MEDAN|okemedan. Siswa berinisial MAF (14) tewas setelah ditembak oleh orang tak dikenal (OTK) pada minggu (1/9). Kejadian tersebut terjadi di Jalan Lintas Sumatera (Jalinsum) Lingkungan Pasiran, Kelurahan Simpang Tiga Pekan, Kecamatan Perbaungan, Kabupaten Sergai sekira pukul 05.00 WIB.
Siswa asal Dusun II, Desa Kotagaluh, Kecamatan Perbaungan, Kabupaten Serdang Bedagai (Sergai) ditembak dibagian dada dan punggungnya.
Kejadian itu pun menuai reaksi kecaman dari berbagai kalangan, salah satunya Lembaga Bantuan Hukum (LBH) Medan.
Menilai hal tersebut, Direktur LBH Medan, Irvan Saputra mengatakan bahwa hal itu merupakan tindakan yang tidak berperikemanusiaan.
“Penembakan terhadap MAF merupakan penembakan yang dilakukan secara brutal dan tidak berperikemanusiaan,” ujar Irvan, Senin (2/9).
LBH Medan pun mendesak Polres Sergai untuk segera mengungkap pelaku di balik tewasnya bocah malang itu secara transparan dalam hal kepemilikan senjata apinya (senpi).
“Apakah (senpi) itu didapat dari peredaran ilegal atau didapat dari pihak-pihak tertentu? Kami juga menilai wilayah Sumatra Utara (Sumut) sangat rentan tindak kekerasan hingga pembunuhan terhadap anak. Maka permasalahan ini harus segera diselesaikan,” tegasnya.
Menurut catatan LBH Medan, dalam kurun waktu 6 bulan terakhir sudah ada 4 anak yang meninggal dunia akibat tindak kekerasan dan pembunuhan secara tragis.
“Dua di antaranya berinisial SIP (13) dan LS (3) yang merupakan anak dan cucu wartawan Rico Sampurna Pasaribu yang tewas dibunuh dan dibakar di Kabupaten Karo pada Juni 2024 dan hingga saat ini otak pelakunya belum terungkap,” urai Irvan.
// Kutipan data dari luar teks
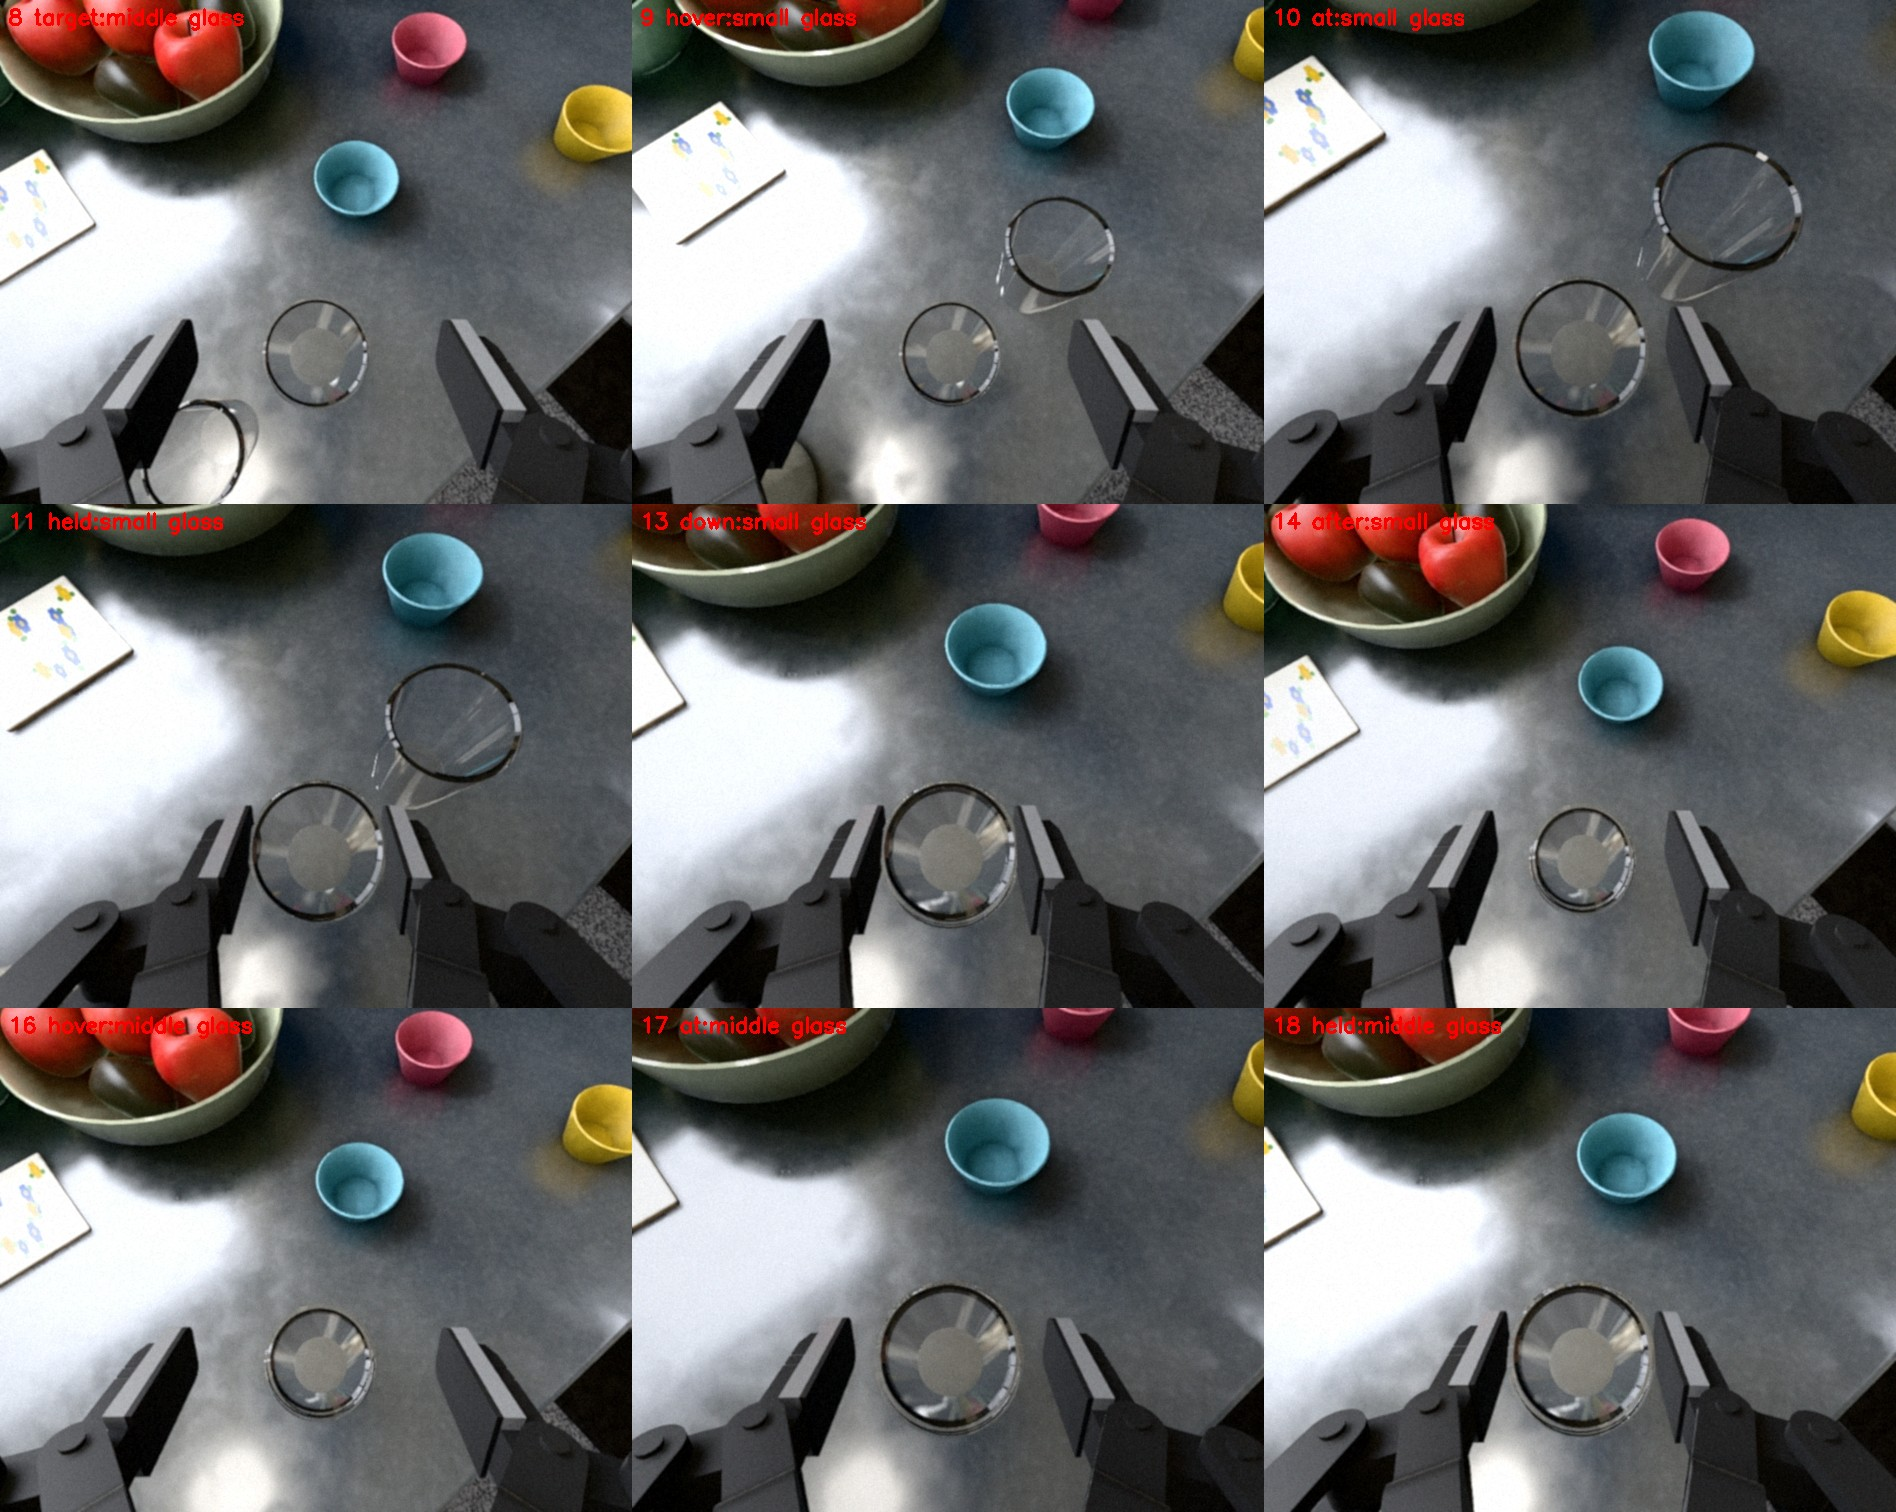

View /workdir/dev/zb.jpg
Selanjutnya, siswa asal kota Medan berinisial MHS (15) yang diduga tewas dibunuh oleh anggota TNI pada Mei 2024 lalu dan sampai saat ini pelakunya juga belum terungkap.
“Kali ini terjadi kembali pembunuhan terhadap MAF yang juga merupakan seorang pelajar dikarenakan ditembak OTK secara brutal. Penembakan MAF secara hukum telah bertentangan dengan peraturan perundang-undangan,” pungkasnya.